С этой неистовой жестокостью сравнимо было разве что ее сладострастие, которое бедолаге‑межевщику привелось испытывать на себе… в течение шести лет!


Да, он и помыслить не мог, что Дарья Николаевна ни чуточки не лгала, когда заявила: мол, останешься тут навечно. Она, пожалуй, влюбилась в Николая Тютчева, если только может идти речь о любви применительно к ядовитой змее или бешеной росомахе. Она, пожалуй, даже вышла бы за него замуж, да не хотела давать невесть кому воли над собой, не желала терять власть творить в своих имениях все, что только взбредет в ее буйную, безумную голову. И потому она попыталась привязать к себе понравившегося ей мужчину единственным возможным способом — заперев его под замок.
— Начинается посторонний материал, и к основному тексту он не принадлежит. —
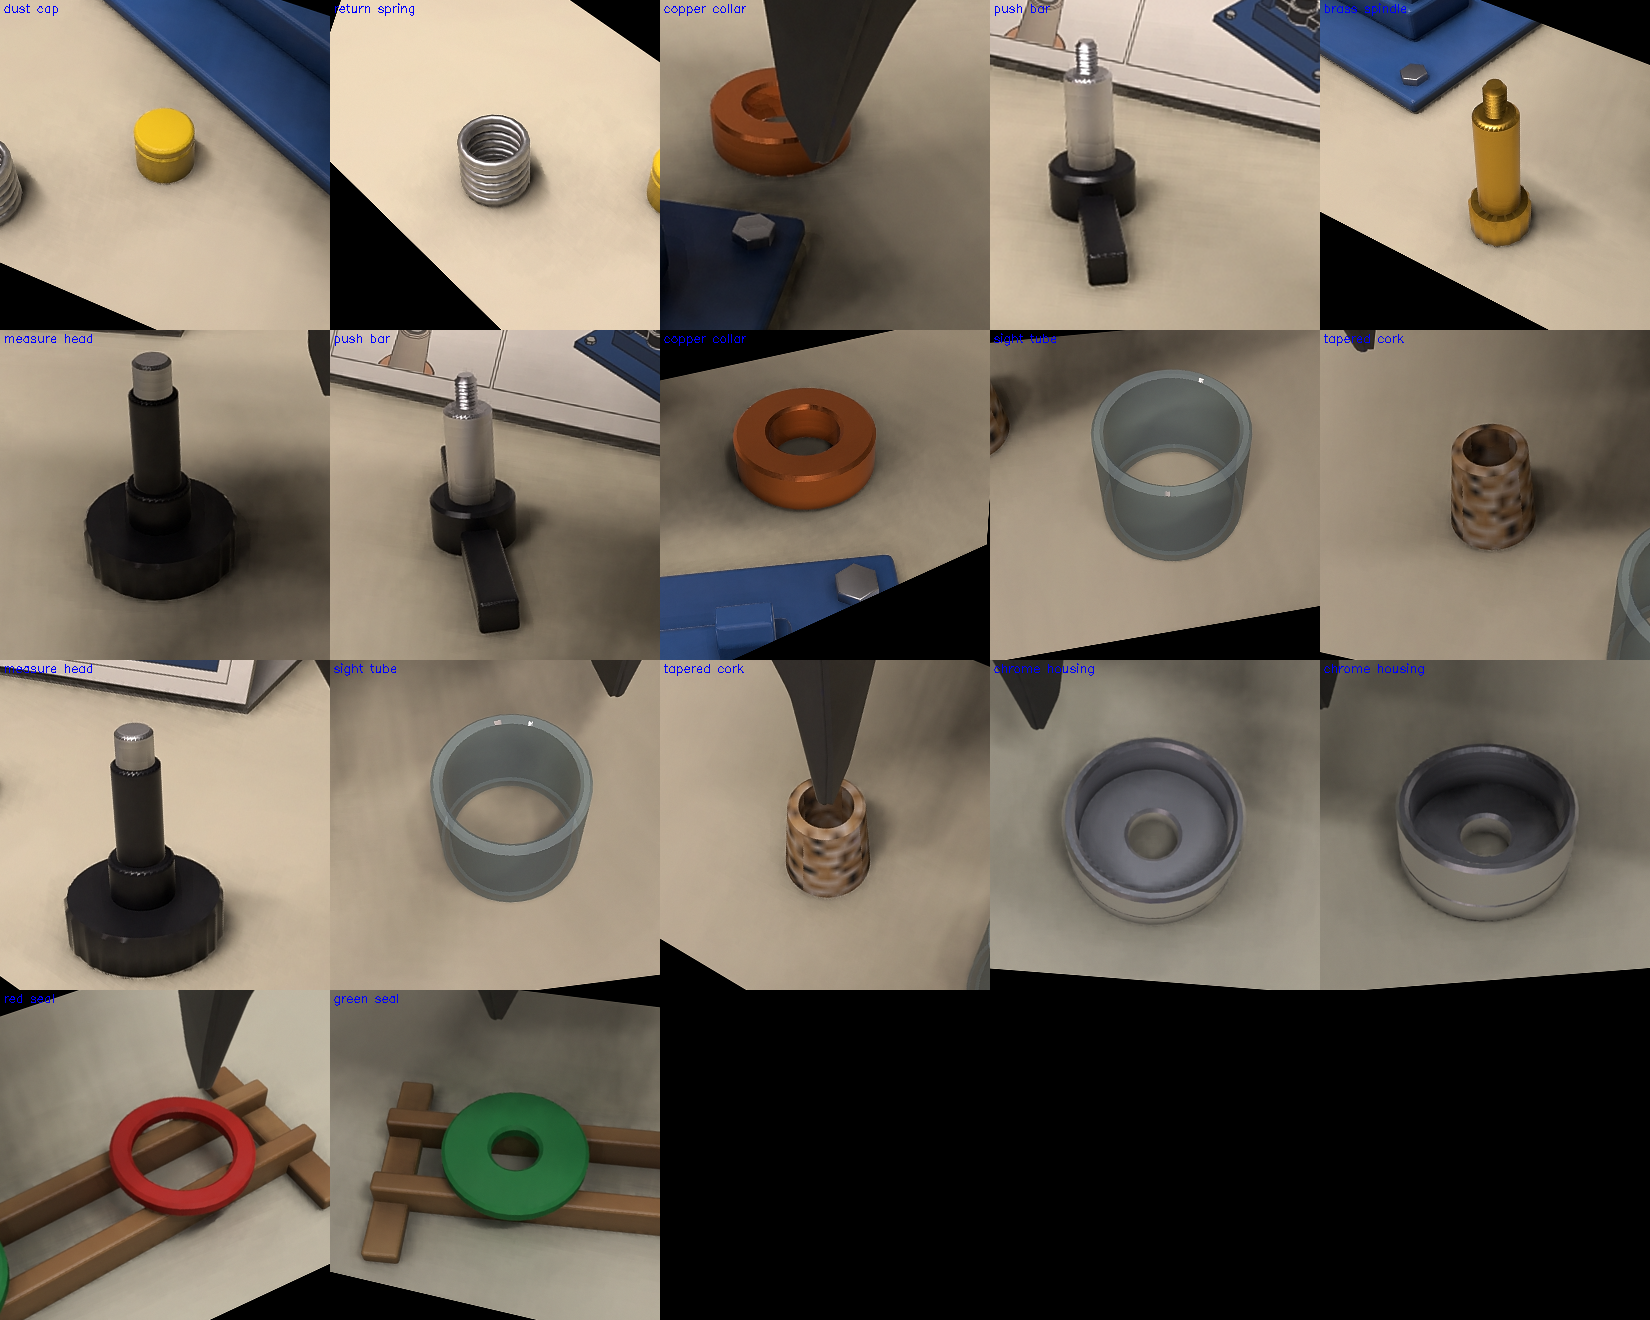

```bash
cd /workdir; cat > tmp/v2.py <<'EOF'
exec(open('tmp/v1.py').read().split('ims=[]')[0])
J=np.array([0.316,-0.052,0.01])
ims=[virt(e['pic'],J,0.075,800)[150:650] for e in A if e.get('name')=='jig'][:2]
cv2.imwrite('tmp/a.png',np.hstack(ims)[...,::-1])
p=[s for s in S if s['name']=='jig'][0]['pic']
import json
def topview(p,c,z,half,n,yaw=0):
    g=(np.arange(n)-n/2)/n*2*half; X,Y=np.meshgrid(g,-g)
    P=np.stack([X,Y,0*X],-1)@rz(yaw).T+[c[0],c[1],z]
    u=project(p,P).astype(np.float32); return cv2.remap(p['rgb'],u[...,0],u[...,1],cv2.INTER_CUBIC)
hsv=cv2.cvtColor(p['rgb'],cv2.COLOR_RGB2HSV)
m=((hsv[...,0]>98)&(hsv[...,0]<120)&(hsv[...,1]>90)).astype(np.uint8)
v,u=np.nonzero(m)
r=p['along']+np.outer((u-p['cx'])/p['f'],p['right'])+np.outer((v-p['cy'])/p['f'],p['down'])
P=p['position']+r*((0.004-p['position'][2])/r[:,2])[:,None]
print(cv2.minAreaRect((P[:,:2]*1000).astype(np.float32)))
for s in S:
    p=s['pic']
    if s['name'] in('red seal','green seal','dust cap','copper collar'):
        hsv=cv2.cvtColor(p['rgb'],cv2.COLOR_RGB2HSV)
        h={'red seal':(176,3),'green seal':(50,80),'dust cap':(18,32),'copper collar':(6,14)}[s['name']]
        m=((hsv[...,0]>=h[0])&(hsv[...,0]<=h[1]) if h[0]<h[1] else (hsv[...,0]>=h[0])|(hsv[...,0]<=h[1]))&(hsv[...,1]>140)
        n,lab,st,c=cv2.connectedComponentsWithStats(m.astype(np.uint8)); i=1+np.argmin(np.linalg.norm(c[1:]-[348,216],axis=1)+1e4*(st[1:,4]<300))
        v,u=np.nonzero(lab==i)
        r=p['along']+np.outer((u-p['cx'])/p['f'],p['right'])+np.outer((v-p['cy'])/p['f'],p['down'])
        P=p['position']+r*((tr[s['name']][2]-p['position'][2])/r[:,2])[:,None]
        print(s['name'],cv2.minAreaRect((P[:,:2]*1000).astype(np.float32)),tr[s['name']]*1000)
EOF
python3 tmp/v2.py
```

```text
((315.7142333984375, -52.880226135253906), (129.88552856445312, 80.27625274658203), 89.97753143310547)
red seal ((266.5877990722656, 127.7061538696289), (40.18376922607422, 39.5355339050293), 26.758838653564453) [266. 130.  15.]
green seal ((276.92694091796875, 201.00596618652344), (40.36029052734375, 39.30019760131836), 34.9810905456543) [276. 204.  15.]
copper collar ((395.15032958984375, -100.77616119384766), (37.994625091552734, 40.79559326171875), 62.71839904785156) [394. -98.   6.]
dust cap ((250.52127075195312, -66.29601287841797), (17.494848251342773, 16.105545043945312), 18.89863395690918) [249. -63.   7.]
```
О нет, он мог переходить из комнаты в комнату и даже выходить из дому во двор — но только в сопровождении стражей с такими кулачищами, что одного удара довольно было бы, чтобы расколоть голову Тютчева, как гнилой орешек. Может, конечно, и не расколоть, а только сплющить, однако ставить рискованные опыты он опасался, а потому вел себя покорно. Конечно, пленник непрестанно изыскивал пути к бегству, однако что тут можно изыскать, когда ты ни на минуту не остаешься один? Даже в нужник сопровождали его охранники. Даже в бане мылся он под стражею. Даже ночью, теша в зарешеченной опочивальне неистовую любовницу (и, чего греха таить, тешась сам, ибо Дарья обладала редкостной постельной привлекательностью и умела, умела‑таки разжигать в мужчинах негаснущий костер животной похоти!), он знал, что за дверью сидят охранники с пистолью и саблею. Знал он также, что, изнурив пленника до полного опустошения, Дарья может выйти из опочивальни и спешно совокупиться с этими охранниками либо с кем‑то еще из своих крепостных, с кем попало, а потом с другим и третьим, ибо утолить жар ее вожделения кому‑то одному было почти невозможно. Ее боялись, ее ненавидели — и вместе с тем не могли противиться ее неистощимым прихотям, ее свирепой, враз ужасающей и манящей похоти.

Все это Тютчев в полной мере испытал на себе. И порою отвращение к такой животной, почти звериной жизни, которую он вел по вине самовластной помещицы Дарьи Салтыковой, рождало в нем даже мысли о самоубийстве. Конечно, он боялся греха, но еще больше боялся он, что однажды заездит его Дарья, словно ослабевшего жеребца, заездит — и велит своим преданным слугам пристрелить либо придушить. И бросят его тело в лесу, утопят в болотине, как, по изредка долетавшим до него обрывкам разговоров, поступала Дарья со своими жертвами.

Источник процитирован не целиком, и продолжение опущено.